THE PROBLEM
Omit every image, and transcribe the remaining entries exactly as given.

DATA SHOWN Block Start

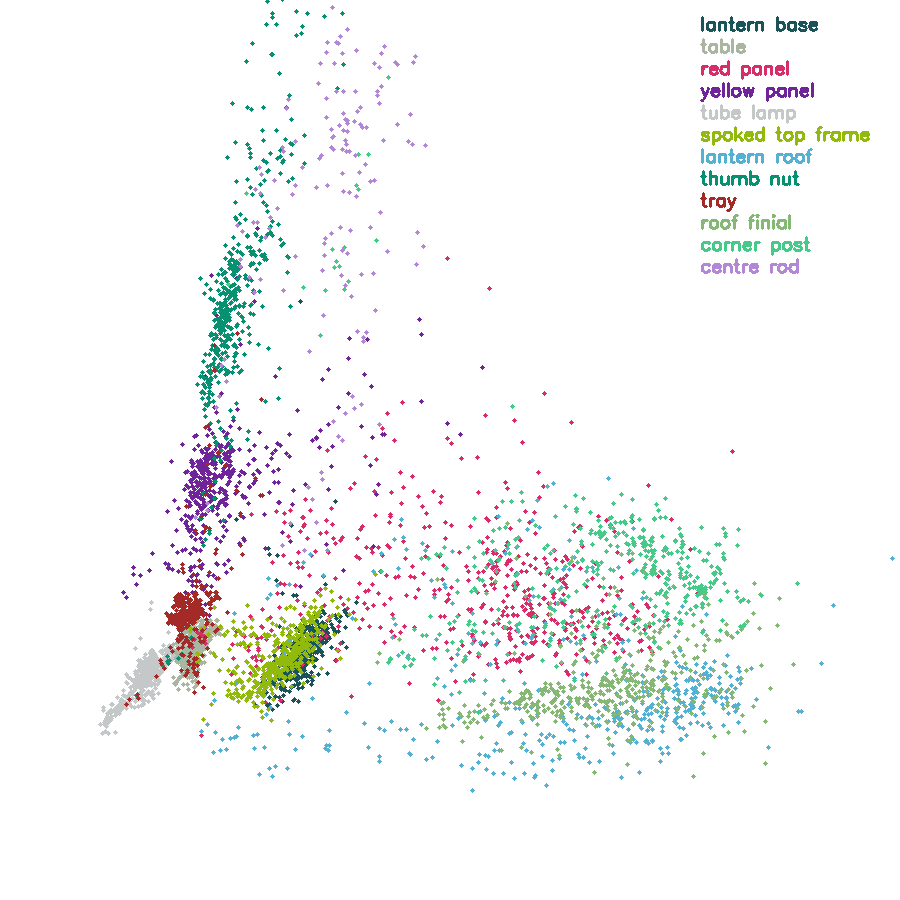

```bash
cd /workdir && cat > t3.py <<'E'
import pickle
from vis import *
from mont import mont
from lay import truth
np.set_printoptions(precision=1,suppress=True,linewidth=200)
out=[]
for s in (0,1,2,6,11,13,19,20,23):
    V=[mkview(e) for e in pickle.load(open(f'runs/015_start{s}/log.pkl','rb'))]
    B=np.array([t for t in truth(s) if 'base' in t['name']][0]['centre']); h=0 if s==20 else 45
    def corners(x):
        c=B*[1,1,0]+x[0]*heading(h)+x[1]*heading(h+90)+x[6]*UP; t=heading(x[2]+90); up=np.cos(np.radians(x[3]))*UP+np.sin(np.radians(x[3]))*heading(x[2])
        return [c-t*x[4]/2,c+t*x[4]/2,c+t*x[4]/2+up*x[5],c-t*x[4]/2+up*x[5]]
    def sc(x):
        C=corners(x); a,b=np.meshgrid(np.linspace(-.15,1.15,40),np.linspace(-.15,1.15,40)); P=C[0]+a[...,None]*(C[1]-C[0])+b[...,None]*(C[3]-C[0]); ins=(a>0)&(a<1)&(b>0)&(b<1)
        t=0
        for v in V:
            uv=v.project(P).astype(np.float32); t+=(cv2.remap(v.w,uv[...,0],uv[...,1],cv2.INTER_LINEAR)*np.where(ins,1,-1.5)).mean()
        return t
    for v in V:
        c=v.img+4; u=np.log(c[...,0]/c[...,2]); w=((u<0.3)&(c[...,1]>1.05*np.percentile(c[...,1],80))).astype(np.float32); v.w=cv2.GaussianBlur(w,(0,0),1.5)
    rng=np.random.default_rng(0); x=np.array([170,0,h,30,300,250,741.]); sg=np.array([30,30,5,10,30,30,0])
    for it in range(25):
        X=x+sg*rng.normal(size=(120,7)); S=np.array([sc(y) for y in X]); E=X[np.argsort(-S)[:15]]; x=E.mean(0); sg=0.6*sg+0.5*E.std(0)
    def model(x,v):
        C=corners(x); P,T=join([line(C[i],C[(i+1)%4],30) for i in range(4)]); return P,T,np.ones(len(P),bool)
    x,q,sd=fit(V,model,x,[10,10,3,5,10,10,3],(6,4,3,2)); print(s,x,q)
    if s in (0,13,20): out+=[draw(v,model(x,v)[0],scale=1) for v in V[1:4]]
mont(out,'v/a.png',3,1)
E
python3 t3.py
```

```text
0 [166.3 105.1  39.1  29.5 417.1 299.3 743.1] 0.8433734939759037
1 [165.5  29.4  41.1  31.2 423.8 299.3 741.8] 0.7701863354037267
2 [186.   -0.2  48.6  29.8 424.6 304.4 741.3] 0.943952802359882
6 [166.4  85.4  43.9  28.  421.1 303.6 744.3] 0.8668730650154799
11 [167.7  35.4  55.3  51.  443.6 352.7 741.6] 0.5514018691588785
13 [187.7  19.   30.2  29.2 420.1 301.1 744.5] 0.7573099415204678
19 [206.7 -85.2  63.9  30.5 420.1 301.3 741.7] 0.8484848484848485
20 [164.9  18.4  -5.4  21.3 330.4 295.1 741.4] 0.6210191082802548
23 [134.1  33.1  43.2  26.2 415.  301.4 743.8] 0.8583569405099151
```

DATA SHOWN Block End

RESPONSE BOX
```bash
cd /workdir && cat > t3.py <<'E'
import pickle
from vis import *
from mont import mont
from lay import truth
np.set_printoptions(precision=1,suppress=True,linewidth=200)
out=[]
for s in (0,1,2,6,11,13,19,20,23):
    V=[mkview(e) for e in pickle.load(open(f'runs/015_start{s}/log.pkl','rb'))]
    B=np.array([t for t in truth(s) if 'base' in t['name']][0]['centre']); h=0 if s==20 else 45
    def corners(x):
        c=B*[1,1,0]+x[0]*heading(h)+x[1]*heading(h+90)+x[6]*UP; t=heading(x[2]+90); up=np.cos(np.radians(x[3]))*UP+np.sin(np.radians(x[3]))*heading(x[2])
        return [c-t*x[4]/2,c+t*x[4]/2,c+t*x[4]/2+up*x[5],c-t*x[4]/2+up*x[5]]
    def sc(x):
        C=corners(x); a,b=np.meshgrid(np.linspace(-.15,1.15,40),np.linspace(-.15,1.15,40)); P=C[0]+a[...,None]*(C[1]-C[0])+b[...,None]*(C[3]-C[0]); ins=(a>0)&(a<1)&(b>0)&(b<1)
        t=0
        for v in V:
            uv=v.project(P).astype(np.float32); t+=(cv2.remap(v.w,uv[...,0],uv[...,1],cv2.INTER_LINEAR)*np.where(ins,1,-1.5)).mean()
        return t
    for v in V:
        c=v.img+4; u=np.log(c[...,0]/c[...,2]); w=((u<0.3)&(c[...,1]>1.05*np.percentile(c[...,1],80))).astype(np.float32); v.w=cv2.GaussianBlur(w,(0,0),1.5)
    rng=np.random.default_rng(0); x=np.array([170,0,h,30,300,250,741.]); sg=np.array([30,30,5,10,30,30,0])
    for it in range(25):
        X=x+sg*rng.normal(size=(120,7)); S=np.array([sc(y) for y in X]); E=X[np.argsort(-S)[:15]]; x=E.mean(0); sg=0.6*sg+0.5*E.std(0)
    def model(x,v):
        C=corners(x); P,T=join([line(C[i],C[(i+1)%4],30) for i in range(4)]); return P,T,np.ones(len(P),bool)
    x,q,sd=fit(V,model,x,[10,10,3,5,10,10,3],(6,4,3,2)); print(s,x,q)
    if s in (0,13,20): out+=[draw(v,model(x,v)[0],scale=1) for v in V[1:4]]
mont(out,'v/a.png',3,1)
E
python3 t3.py
```

```text
0 [166.3 105.1  39.1  29.5 417.1 299.3 743.1] 0.8433734939759037
1 [165.5  29.4  41.1  31.2 423.8 299.3 741.8] 0.7701863354037267
2 [186.   -0.2  48.6  29.8 424.6 304.4 741.3] 0.943952802359882
6 [166.4  85.4  43.9  28.  421.1 303.6 744.3] 0.8668730650154799
11 [167.7  35.4  55.3  51.  443.6 352.7 741.6] 0.5514018691588785
13 [187.7  19.   30.2  29.2 420.1 301.1 744.5] 0.7573099415204678
19 [206.7 -85.2  63.9  30.5 420.1 301.3 741.7] 0.8484848484848485
20 [164.9  18.4  -5.4  21.3 330.4 295.1 741.4] 0.6210191082802548
23 [134.1  33.1  43.2  26.2 415.  301.4 743.8] 0.8583569405099151
```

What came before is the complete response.